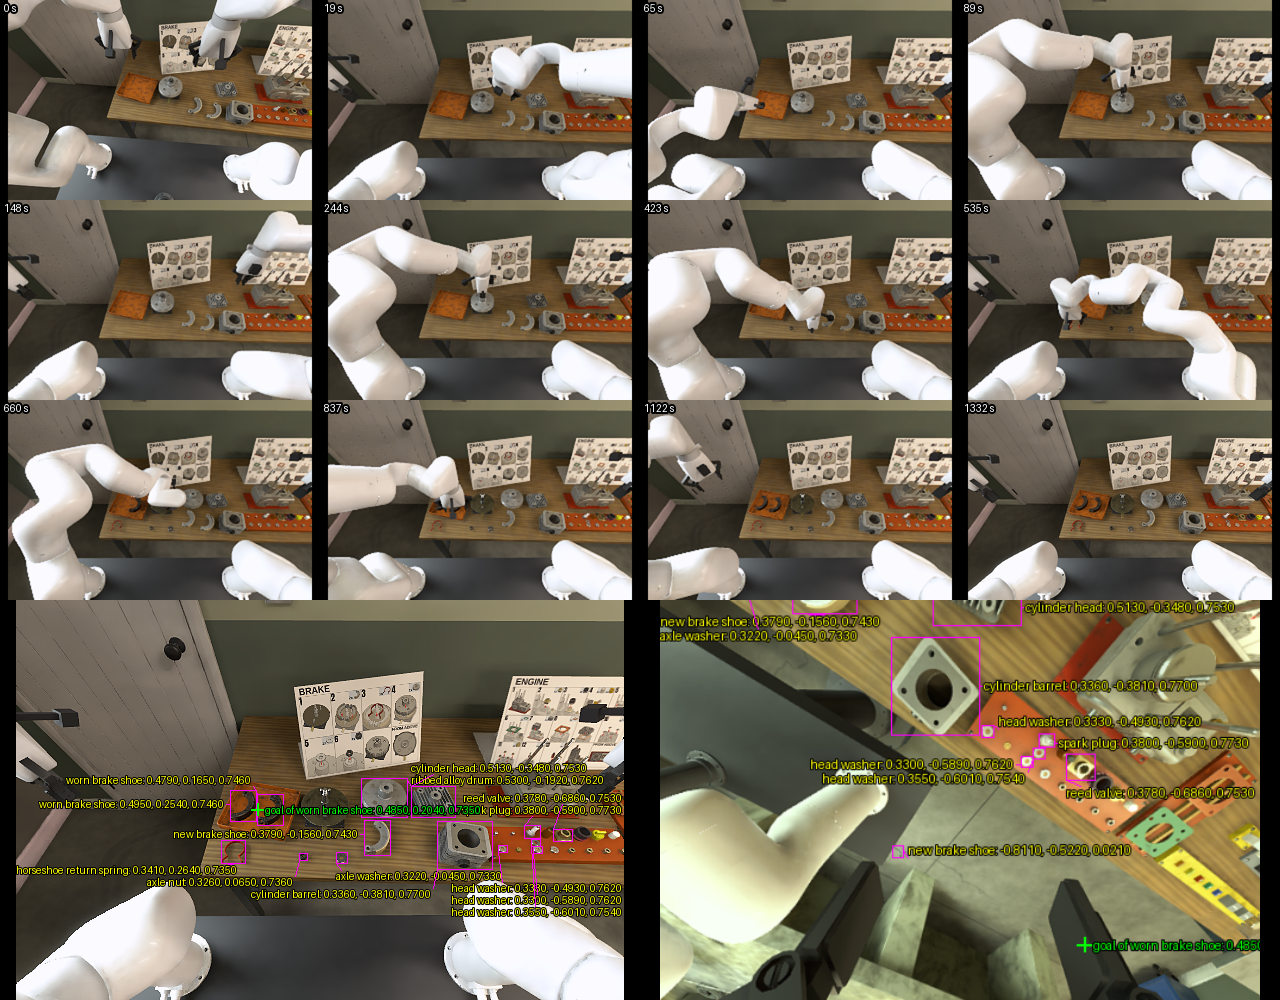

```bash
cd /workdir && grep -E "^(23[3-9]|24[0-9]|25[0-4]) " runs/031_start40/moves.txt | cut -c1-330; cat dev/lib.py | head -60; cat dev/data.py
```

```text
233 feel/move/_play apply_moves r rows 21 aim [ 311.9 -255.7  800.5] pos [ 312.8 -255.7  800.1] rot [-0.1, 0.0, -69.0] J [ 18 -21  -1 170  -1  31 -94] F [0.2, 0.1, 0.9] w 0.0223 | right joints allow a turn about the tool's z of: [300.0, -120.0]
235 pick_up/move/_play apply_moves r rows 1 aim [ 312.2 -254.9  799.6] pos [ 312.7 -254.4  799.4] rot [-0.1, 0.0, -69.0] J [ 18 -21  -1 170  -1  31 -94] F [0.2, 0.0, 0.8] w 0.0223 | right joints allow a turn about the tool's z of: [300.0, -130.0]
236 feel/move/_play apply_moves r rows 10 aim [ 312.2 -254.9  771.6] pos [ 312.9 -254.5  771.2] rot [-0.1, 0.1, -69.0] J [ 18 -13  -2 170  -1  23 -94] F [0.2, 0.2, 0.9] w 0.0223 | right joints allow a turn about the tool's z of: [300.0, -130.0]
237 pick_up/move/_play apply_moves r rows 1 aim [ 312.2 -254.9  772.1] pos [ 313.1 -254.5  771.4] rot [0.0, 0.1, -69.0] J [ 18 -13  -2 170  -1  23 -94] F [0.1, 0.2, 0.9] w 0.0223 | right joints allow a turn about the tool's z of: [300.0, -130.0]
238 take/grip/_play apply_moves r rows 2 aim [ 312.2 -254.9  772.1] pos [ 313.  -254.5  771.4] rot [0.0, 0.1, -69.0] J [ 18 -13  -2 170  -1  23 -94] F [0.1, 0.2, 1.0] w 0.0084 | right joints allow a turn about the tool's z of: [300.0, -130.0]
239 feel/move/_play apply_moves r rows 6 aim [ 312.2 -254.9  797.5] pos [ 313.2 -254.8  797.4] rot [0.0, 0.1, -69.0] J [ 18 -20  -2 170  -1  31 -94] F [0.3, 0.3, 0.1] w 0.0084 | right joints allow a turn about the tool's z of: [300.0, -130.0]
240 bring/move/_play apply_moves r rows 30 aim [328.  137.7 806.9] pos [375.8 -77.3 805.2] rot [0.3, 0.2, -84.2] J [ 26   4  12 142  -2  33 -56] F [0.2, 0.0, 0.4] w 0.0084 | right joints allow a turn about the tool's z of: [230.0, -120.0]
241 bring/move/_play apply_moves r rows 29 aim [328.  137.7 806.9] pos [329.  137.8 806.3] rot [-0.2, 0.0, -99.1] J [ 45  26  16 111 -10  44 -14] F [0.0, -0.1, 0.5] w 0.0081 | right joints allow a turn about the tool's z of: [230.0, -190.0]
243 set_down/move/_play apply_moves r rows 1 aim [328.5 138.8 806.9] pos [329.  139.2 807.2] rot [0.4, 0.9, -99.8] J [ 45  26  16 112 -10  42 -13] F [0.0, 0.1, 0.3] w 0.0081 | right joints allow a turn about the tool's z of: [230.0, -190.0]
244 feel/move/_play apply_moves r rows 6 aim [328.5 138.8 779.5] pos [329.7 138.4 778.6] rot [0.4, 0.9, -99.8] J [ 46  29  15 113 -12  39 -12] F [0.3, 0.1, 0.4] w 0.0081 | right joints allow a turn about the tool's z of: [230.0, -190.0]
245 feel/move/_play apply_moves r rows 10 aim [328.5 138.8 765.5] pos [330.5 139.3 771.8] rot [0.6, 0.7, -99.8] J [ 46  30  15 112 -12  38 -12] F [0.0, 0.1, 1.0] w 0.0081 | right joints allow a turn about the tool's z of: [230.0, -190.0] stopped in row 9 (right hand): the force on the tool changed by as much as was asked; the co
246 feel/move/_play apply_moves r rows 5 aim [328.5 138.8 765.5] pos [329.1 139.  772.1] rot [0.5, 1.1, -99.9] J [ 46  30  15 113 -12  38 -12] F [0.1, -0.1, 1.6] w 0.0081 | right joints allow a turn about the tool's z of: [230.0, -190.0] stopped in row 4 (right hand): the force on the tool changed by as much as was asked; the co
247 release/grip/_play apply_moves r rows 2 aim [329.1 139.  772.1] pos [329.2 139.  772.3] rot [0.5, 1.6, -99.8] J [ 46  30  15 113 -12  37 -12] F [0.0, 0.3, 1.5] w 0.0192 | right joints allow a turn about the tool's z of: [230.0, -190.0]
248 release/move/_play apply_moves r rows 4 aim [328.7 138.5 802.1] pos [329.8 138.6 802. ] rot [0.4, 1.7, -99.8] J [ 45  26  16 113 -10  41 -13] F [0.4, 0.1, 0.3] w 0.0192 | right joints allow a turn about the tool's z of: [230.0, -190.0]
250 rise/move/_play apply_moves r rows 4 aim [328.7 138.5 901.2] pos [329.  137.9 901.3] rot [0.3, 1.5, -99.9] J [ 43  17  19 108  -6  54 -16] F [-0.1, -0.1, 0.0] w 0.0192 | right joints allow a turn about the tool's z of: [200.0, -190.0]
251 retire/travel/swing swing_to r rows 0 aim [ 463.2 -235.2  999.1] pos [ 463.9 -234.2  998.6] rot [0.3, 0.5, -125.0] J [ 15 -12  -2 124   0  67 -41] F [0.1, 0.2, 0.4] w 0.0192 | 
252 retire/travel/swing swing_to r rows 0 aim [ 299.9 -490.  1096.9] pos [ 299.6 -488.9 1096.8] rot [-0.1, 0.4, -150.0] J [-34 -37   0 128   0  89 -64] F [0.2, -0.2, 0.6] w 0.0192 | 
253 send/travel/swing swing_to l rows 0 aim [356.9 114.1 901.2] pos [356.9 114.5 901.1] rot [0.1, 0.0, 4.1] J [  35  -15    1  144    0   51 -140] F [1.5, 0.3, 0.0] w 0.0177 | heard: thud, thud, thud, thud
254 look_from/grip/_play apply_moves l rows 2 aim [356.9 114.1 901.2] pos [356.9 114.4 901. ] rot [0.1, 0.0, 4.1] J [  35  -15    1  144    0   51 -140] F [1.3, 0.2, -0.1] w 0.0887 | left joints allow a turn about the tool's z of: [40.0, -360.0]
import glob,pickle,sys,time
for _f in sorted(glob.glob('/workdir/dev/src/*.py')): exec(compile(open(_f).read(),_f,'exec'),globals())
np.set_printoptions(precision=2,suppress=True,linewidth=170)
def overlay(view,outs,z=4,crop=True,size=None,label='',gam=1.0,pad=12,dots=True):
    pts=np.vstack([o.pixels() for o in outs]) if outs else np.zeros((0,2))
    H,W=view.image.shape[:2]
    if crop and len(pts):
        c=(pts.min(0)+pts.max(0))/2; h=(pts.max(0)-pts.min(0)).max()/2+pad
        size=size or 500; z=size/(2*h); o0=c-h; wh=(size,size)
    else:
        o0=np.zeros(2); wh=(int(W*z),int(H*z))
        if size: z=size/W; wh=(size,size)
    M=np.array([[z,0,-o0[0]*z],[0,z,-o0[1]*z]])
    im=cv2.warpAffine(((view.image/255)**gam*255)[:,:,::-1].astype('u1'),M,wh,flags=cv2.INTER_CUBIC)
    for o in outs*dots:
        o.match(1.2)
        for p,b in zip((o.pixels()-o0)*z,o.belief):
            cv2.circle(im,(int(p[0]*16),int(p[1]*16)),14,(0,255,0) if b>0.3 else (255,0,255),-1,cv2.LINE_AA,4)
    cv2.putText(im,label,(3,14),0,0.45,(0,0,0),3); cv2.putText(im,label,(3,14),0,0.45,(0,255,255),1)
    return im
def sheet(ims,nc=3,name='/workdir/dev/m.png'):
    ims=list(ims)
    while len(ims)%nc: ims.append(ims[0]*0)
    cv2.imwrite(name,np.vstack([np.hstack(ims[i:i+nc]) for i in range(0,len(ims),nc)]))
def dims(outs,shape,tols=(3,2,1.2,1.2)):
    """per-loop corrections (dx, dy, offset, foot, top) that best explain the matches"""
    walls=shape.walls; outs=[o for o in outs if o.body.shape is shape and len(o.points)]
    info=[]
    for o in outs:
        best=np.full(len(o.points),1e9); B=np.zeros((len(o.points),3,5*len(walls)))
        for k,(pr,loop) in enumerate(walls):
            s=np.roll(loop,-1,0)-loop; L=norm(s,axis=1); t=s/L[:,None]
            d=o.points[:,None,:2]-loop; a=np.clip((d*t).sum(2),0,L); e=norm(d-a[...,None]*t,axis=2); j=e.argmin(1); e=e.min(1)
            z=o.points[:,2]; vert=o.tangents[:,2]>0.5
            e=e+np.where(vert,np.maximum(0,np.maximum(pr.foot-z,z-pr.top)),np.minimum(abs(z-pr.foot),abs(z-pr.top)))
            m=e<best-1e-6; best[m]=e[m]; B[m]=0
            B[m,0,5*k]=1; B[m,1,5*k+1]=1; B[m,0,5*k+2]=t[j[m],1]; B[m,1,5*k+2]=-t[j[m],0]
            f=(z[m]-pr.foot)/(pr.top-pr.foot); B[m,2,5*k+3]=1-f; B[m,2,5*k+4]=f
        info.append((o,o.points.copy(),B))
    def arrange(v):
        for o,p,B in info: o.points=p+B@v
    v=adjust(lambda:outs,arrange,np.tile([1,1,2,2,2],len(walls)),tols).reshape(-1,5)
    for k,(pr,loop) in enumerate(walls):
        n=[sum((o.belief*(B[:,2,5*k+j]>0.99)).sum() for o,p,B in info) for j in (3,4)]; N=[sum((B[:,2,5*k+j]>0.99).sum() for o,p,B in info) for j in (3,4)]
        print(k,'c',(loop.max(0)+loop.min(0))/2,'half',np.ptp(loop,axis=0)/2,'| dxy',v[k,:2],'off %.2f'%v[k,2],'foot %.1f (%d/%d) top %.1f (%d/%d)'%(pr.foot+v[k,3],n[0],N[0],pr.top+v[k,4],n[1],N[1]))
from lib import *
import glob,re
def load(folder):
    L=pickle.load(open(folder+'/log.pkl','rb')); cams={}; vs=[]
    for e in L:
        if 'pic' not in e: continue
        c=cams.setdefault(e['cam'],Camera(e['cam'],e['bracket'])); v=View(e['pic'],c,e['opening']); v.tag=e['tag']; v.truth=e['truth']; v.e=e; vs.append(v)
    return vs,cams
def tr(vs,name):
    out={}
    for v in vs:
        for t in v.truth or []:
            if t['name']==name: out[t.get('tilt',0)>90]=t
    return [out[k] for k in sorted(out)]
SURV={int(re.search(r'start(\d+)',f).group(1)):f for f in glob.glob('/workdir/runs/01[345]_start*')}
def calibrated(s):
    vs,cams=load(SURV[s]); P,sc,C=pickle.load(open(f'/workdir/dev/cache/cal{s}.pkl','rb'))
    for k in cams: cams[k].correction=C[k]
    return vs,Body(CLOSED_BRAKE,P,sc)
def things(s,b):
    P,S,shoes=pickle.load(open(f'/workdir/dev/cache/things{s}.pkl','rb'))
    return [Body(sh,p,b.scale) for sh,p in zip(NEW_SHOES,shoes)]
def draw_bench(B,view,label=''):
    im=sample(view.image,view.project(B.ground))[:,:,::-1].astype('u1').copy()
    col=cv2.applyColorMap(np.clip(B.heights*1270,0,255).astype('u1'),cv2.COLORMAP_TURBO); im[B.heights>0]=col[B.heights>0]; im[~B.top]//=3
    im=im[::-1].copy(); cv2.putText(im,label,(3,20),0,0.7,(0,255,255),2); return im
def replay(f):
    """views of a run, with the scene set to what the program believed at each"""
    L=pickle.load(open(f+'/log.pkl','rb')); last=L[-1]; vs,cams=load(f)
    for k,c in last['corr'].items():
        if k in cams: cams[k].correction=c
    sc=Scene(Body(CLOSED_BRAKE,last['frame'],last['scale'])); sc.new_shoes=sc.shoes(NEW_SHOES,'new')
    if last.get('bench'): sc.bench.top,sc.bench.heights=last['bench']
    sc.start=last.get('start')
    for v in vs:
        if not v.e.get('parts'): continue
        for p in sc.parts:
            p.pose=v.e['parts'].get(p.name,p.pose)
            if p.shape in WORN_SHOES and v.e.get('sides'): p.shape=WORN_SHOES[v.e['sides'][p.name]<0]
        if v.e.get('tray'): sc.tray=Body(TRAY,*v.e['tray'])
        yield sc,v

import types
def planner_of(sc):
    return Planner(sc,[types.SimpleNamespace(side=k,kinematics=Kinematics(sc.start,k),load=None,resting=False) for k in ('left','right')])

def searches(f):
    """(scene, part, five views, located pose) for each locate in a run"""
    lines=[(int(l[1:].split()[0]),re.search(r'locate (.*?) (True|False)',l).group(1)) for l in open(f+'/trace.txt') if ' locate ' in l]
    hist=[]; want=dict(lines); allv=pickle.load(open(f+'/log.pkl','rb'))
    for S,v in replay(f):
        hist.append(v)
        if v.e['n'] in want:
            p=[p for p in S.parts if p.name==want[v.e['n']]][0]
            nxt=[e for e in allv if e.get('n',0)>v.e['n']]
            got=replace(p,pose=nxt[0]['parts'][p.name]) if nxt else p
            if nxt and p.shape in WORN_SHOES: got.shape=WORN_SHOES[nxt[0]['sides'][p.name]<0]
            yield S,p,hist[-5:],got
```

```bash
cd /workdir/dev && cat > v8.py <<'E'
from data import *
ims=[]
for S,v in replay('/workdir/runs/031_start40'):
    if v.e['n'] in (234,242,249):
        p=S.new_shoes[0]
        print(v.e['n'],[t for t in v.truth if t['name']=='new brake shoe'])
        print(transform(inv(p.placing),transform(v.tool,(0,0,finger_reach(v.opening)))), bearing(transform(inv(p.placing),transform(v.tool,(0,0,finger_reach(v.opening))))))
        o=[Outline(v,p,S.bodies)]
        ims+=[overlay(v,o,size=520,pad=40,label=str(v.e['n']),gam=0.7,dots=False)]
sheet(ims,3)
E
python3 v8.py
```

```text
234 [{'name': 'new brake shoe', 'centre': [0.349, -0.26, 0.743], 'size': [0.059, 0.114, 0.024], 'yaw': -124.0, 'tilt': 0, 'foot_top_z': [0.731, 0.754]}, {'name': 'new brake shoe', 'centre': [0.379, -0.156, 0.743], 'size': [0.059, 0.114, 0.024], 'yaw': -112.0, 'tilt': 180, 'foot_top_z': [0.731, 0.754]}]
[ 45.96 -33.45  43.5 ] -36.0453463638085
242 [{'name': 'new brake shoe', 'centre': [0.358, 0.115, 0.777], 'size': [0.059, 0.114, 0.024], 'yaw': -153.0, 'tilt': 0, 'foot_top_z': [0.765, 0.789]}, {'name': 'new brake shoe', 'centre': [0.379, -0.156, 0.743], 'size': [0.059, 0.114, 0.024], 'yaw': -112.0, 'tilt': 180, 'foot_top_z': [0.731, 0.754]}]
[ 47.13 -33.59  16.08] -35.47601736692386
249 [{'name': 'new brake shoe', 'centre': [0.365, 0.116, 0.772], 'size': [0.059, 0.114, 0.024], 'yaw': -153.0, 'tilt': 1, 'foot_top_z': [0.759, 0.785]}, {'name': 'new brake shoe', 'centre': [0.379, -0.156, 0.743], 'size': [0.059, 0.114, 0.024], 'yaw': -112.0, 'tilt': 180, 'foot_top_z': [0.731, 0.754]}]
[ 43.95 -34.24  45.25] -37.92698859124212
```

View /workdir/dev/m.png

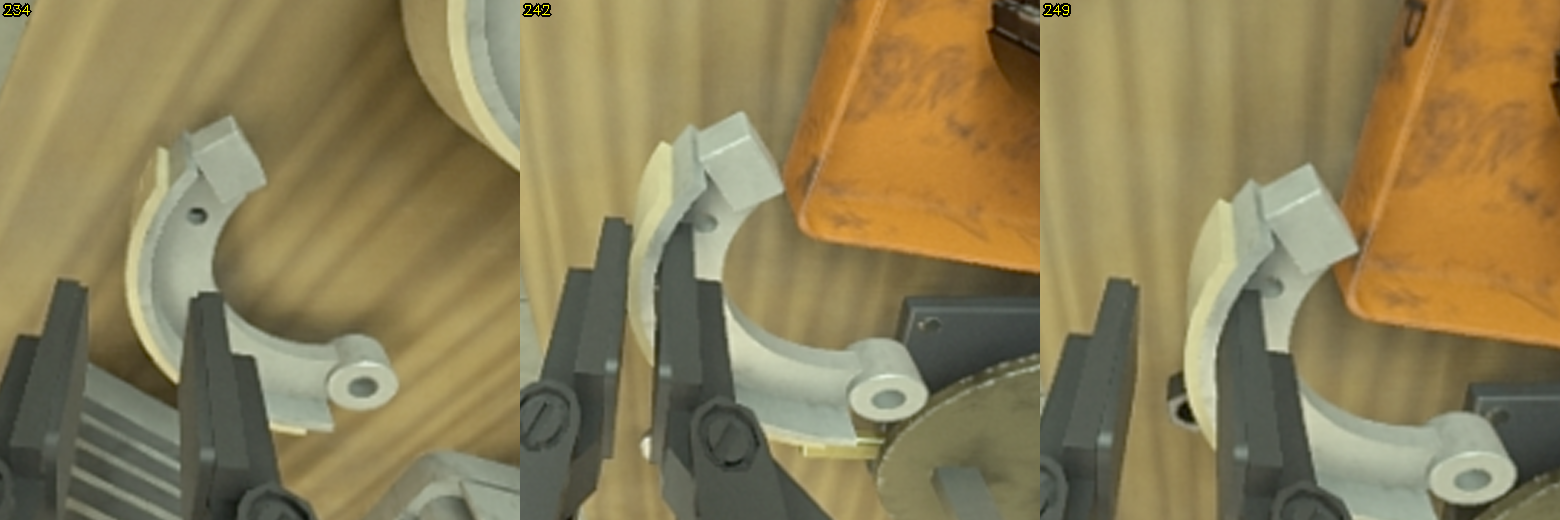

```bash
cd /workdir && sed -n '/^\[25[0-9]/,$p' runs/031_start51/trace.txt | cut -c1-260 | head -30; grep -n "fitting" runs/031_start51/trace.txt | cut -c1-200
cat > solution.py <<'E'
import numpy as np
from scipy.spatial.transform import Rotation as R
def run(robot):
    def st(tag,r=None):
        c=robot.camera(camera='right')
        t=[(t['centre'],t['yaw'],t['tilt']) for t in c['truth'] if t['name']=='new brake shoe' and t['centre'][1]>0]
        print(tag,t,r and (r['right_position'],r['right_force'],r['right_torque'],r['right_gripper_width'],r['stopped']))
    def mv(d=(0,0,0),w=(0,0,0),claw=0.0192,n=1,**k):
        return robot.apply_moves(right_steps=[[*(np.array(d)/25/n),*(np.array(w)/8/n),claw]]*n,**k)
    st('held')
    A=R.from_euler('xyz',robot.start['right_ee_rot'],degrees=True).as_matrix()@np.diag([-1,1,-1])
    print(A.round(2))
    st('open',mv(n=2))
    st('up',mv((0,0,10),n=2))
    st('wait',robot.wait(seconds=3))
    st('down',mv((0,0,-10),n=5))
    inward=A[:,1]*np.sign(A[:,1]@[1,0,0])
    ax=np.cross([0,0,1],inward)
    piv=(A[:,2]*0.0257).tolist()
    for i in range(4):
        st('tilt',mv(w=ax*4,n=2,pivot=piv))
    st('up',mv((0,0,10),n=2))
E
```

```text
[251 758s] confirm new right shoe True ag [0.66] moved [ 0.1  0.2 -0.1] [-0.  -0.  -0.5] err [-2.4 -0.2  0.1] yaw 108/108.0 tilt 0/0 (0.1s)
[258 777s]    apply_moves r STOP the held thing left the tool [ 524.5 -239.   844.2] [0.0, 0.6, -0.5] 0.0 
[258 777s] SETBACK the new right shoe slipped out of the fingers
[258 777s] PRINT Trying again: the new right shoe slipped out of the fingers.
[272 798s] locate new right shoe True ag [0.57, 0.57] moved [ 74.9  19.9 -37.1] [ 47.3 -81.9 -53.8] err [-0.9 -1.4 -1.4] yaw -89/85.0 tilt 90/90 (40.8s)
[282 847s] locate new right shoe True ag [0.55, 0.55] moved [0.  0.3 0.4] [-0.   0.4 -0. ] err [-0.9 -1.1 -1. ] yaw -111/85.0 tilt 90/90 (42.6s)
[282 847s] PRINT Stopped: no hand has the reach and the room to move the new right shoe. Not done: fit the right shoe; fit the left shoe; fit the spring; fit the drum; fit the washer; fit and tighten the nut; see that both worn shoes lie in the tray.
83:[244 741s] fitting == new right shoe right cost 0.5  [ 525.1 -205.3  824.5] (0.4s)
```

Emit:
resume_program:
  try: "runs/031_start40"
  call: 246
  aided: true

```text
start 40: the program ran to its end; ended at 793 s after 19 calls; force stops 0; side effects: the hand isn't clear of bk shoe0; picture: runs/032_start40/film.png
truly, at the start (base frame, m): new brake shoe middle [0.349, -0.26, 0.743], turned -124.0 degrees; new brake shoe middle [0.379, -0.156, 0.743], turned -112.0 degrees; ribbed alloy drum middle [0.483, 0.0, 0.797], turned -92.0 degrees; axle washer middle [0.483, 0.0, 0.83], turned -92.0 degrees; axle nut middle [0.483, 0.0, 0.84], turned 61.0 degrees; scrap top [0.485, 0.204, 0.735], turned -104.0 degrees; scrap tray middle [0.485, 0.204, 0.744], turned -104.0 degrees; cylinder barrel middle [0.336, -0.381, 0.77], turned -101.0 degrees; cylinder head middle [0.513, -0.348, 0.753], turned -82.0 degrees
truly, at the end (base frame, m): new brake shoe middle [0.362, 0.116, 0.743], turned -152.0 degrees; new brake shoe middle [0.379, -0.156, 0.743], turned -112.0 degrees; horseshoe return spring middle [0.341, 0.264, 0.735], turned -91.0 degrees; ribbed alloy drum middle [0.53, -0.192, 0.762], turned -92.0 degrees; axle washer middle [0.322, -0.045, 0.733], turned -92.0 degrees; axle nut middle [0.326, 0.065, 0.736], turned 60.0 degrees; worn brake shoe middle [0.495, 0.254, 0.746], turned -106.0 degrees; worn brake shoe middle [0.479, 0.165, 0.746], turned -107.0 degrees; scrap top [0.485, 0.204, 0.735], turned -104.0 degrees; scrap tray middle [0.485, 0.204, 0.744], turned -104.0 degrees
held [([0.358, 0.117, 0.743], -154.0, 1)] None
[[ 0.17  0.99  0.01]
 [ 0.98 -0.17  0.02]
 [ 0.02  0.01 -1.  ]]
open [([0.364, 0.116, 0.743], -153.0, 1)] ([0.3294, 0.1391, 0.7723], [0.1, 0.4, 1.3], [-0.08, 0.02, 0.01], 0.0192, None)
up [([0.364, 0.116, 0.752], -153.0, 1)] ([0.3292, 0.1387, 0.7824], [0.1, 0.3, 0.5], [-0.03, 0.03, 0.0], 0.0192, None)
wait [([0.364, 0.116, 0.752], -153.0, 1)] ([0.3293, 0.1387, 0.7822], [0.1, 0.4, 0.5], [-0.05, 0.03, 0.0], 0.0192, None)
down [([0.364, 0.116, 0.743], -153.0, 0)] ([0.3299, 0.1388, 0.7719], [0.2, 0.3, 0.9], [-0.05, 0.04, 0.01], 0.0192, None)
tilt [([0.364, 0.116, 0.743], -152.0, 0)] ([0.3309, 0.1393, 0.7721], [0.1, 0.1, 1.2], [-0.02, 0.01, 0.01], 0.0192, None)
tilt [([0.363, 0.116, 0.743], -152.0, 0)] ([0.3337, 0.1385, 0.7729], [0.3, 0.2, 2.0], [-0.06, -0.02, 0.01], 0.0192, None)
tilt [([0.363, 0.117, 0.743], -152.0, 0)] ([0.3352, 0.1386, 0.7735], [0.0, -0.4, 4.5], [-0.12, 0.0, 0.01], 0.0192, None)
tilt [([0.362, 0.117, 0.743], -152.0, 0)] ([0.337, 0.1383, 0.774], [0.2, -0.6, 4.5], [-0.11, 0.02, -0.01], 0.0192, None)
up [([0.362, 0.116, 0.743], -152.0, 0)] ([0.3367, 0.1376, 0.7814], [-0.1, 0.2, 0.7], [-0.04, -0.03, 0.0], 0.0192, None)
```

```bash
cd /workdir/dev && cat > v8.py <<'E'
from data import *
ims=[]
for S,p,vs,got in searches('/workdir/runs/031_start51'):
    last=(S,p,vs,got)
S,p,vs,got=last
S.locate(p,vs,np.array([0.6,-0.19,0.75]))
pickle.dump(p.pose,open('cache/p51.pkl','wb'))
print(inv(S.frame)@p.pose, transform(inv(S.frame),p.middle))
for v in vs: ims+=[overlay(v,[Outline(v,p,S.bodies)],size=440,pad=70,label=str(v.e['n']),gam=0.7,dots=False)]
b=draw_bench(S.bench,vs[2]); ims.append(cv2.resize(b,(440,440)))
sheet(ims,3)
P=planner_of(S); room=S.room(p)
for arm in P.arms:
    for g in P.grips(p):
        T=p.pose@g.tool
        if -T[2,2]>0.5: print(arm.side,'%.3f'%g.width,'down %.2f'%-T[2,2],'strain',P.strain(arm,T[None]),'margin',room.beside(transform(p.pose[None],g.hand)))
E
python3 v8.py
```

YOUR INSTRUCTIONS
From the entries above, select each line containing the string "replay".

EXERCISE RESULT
def replay(f):
    for S,v in replay(f):
for S,v in replay('/workdir/runs/031_start40'):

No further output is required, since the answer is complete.